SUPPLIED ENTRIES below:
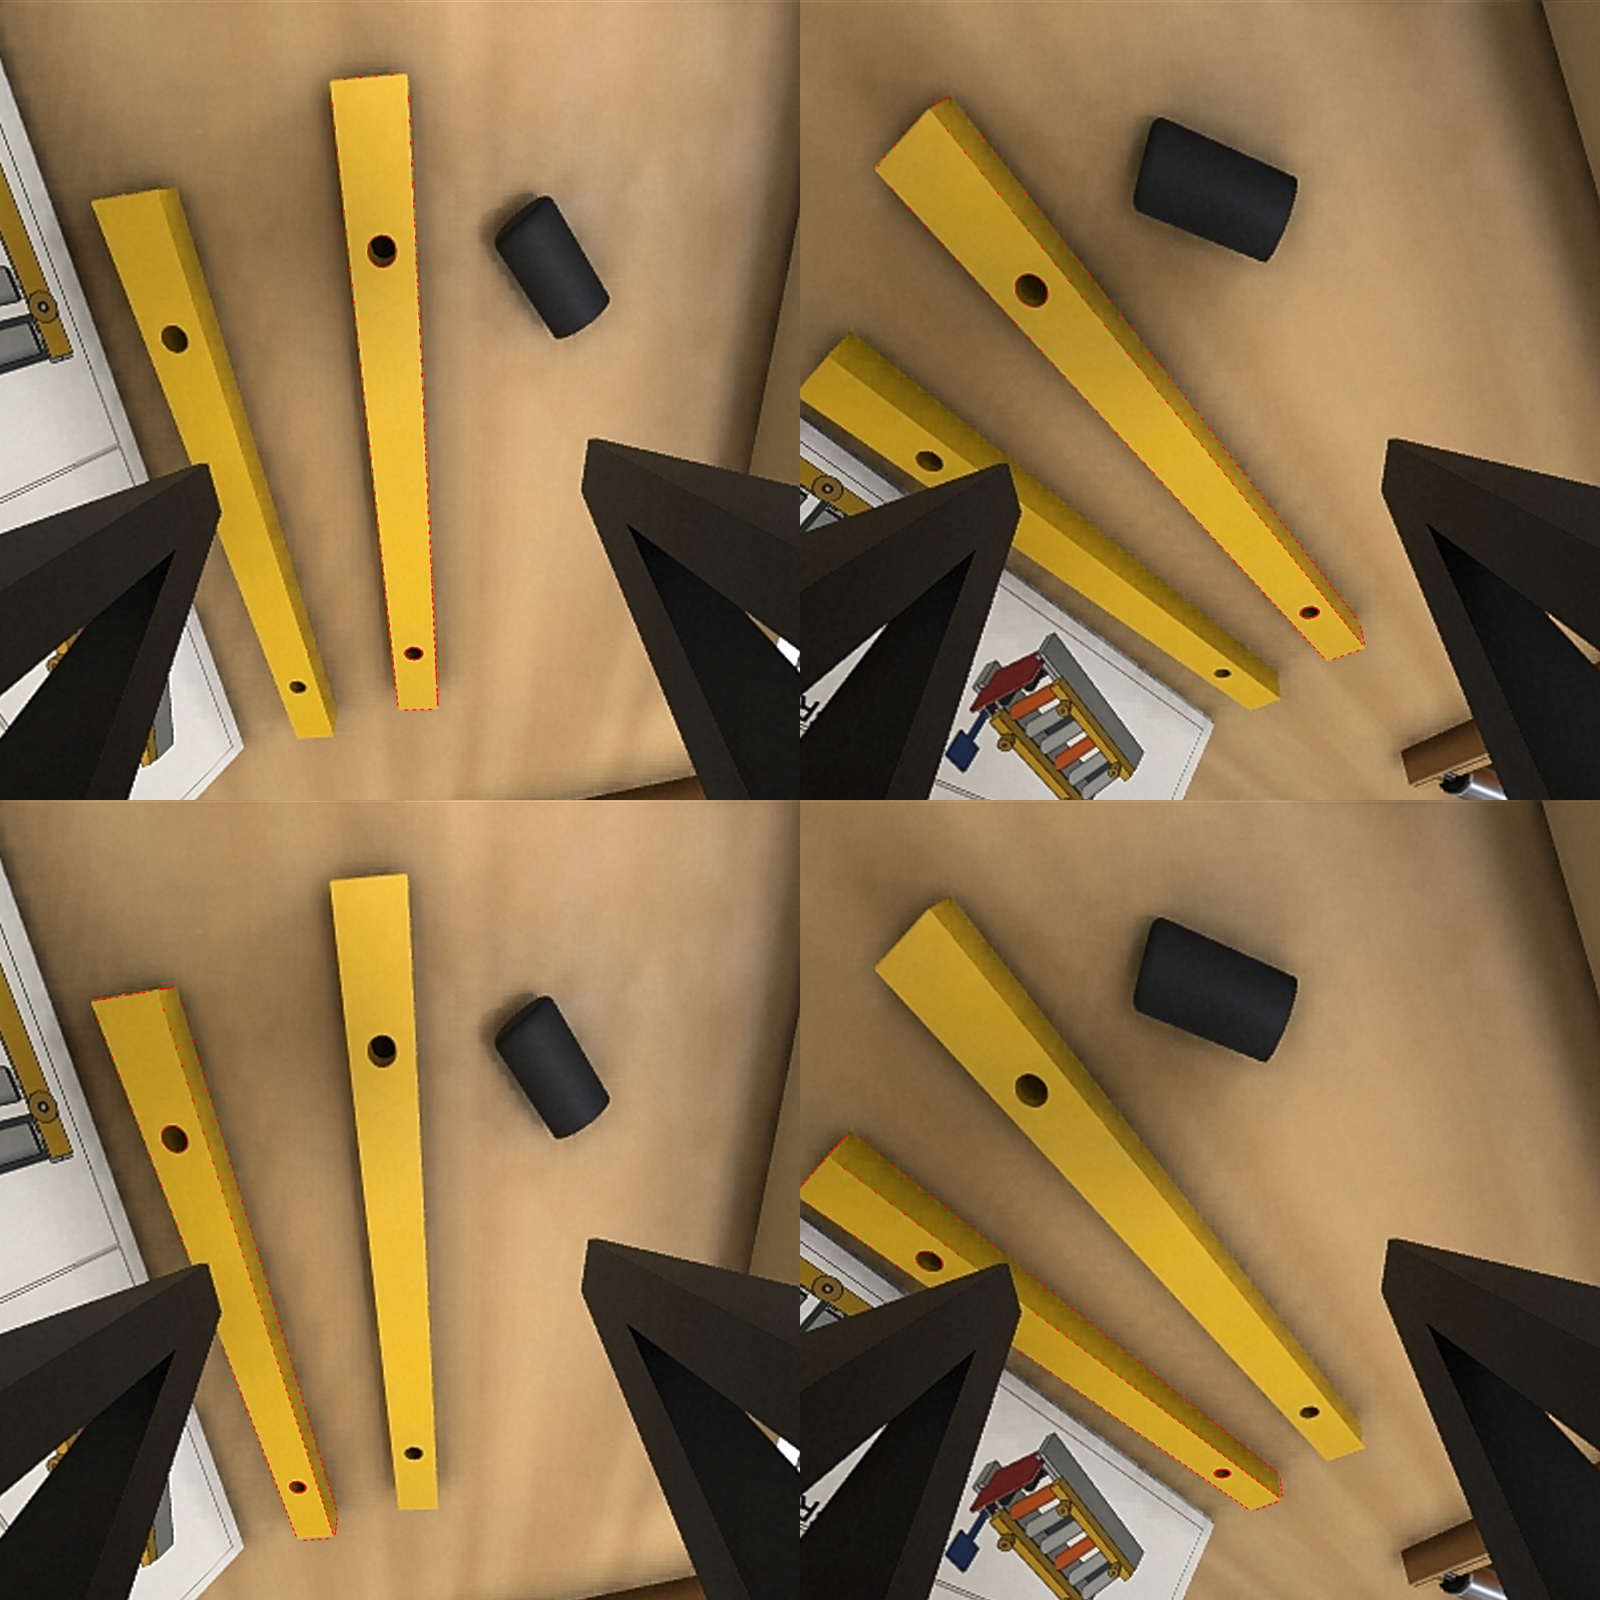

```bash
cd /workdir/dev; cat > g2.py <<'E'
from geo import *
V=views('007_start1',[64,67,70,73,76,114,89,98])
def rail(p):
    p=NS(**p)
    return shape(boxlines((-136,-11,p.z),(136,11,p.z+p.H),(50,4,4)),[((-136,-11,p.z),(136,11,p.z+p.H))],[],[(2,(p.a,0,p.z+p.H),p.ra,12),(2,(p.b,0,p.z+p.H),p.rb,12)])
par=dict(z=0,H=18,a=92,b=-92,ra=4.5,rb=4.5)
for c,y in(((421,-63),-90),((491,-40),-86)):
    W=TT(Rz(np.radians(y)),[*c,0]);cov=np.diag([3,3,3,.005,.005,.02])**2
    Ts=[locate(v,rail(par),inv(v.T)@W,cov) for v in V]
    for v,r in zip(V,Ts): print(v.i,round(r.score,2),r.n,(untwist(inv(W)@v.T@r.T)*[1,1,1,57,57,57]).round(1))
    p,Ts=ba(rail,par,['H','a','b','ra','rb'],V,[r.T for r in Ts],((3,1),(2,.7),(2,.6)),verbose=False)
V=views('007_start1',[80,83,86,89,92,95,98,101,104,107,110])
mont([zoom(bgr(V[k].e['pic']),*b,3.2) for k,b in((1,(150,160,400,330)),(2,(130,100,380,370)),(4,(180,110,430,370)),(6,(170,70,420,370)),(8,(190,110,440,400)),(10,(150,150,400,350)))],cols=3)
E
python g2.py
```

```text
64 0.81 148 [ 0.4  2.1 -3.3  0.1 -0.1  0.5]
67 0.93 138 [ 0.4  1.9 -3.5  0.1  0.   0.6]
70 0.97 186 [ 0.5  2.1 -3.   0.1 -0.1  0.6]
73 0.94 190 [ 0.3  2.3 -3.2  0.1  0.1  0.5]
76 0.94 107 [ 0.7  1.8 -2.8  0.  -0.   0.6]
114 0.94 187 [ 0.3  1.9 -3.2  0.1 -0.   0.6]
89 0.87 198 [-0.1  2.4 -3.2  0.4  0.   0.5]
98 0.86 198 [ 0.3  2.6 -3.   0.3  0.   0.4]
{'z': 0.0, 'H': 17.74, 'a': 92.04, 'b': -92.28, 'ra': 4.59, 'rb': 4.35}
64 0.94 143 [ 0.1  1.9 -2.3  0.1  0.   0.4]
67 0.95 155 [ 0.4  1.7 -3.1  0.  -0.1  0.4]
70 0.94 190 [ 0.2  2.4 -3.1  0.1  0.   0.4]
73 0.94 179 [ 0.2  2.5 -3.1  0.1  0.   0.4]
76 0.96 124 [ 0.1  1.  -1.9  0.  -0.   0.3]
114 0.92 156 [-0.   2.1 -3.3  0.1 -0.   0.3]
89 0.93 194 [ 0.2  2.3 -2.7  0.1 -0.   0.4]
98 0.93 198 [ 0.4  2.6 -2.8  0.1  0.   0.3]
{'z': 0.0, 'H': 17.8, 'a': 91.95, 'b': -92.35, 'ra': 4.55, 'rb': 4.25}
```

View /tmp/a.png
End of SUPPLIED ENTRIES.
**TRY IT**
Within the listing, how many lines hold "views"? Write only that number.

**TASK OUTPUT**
2